I don’t point out the contradiction in their statements. I focus on breathing. This is a mistake because my ribs are surely stabbing me in the heart, at least that’s what it feels like when it’s racing so fast. I’m getting light-headed from hyperventilating. Breathing is a mistake for another reason, since it seems to spur on the cretins.

“Sorry you’re still breathing yet?”

I reposition my head and hope they’ll just tire of my non-response and go away. It takes a while, but it works eventually, or else it’s the smell of the vomit.

“Perfect! We’ll tell Dorsten you’ve got a bug.Make sure it lasts through Saturday’s game. Or else.” On her way out she trips over my goggles, and just for good measure, stomps on them. I hear the adjustment on the strap snap. Better it than an actual rib, right?

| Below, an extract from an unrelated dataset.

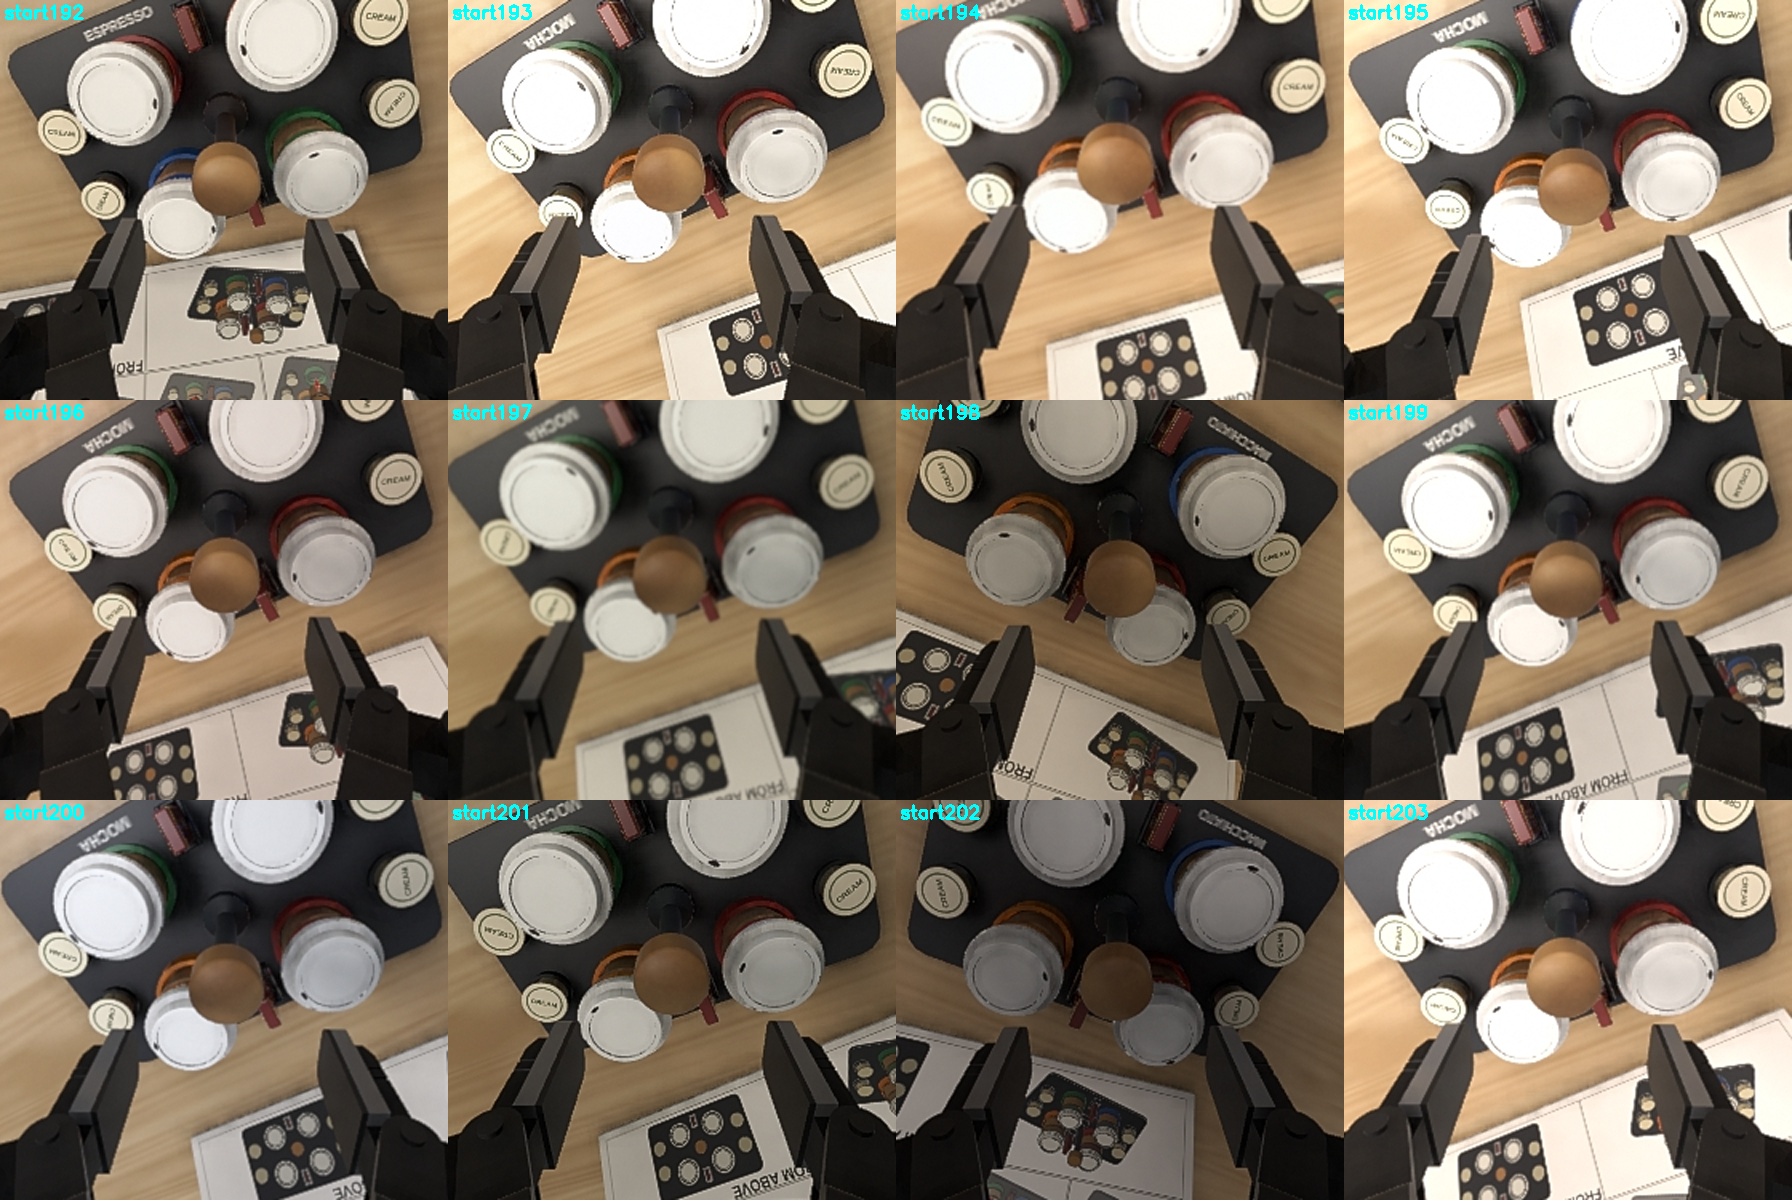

Here at Boltmore, named by the esteemed Lady Boltmore, and yes, that was her first name, we compete in team sports each of the three seasons for our physical education. The Lady, as she was called by young and old from a precious age, wanted to foster health of the athletic, artistic, and academic kind in all her girls so we all punt, paint, and ponder regardless of ability. The fact that the lax banshees’ fears are well founded does little to mitigate my psychological pain. I will certainly bring down the team, especially since the coach, Monsignor Dorsten, believes in playing everyone regardless of ability in hopes of discovering some unpolished gem. He did this once ’round about two decades ago, sending a girl named Kiki or Fifi or some such all the way to the Junior Olympics even though she was about three feet tall and weighed no more than your average watermelon, and is still resting on his laurels. I will not be his next success, trust me. Second music has sounded, bells being passé and Mozart for our brain development the norm, so I will undoubtedly rack up another detention. So numerous are my detentions that they have had to move from after school to lunchtime so as not to interfere with my lacrosse practices. Soon I may be on to the next school year, unless I truly put my plan to bust out of here for good into action and make a run for the public school in town, or perhaps there is summer school for detention. Then I could escape the necessity of going to camp, another of my least favorite activities, behind chin-ups but in front of root canals.

As I am ranking my least favorites, I push open the door of my health class and find it strangely silent. I peek through my matted curtain of hair, dreadlocks really though I hadn’t planned that, to find out if everyone is staring at me for some reason or some new reason anyway. No, the room is empty. I mentally scan my semester schedule since I don’t carry any books or bags, the better to be unprepared and thus get myself booted, Tuesday, Day Four, fourth period, yes, health. Why go to class at all, you ask? It would be too obvious if I just bailed or sat home and watched daytime television; then Imogene Gayle would be all over me and my plan like white on rice. No,this way is subtler, go to class, fail anyway. I look at the board and find a note for me. It says this: Harry, if you decide to join us, we are in the assembly room. Oh, right.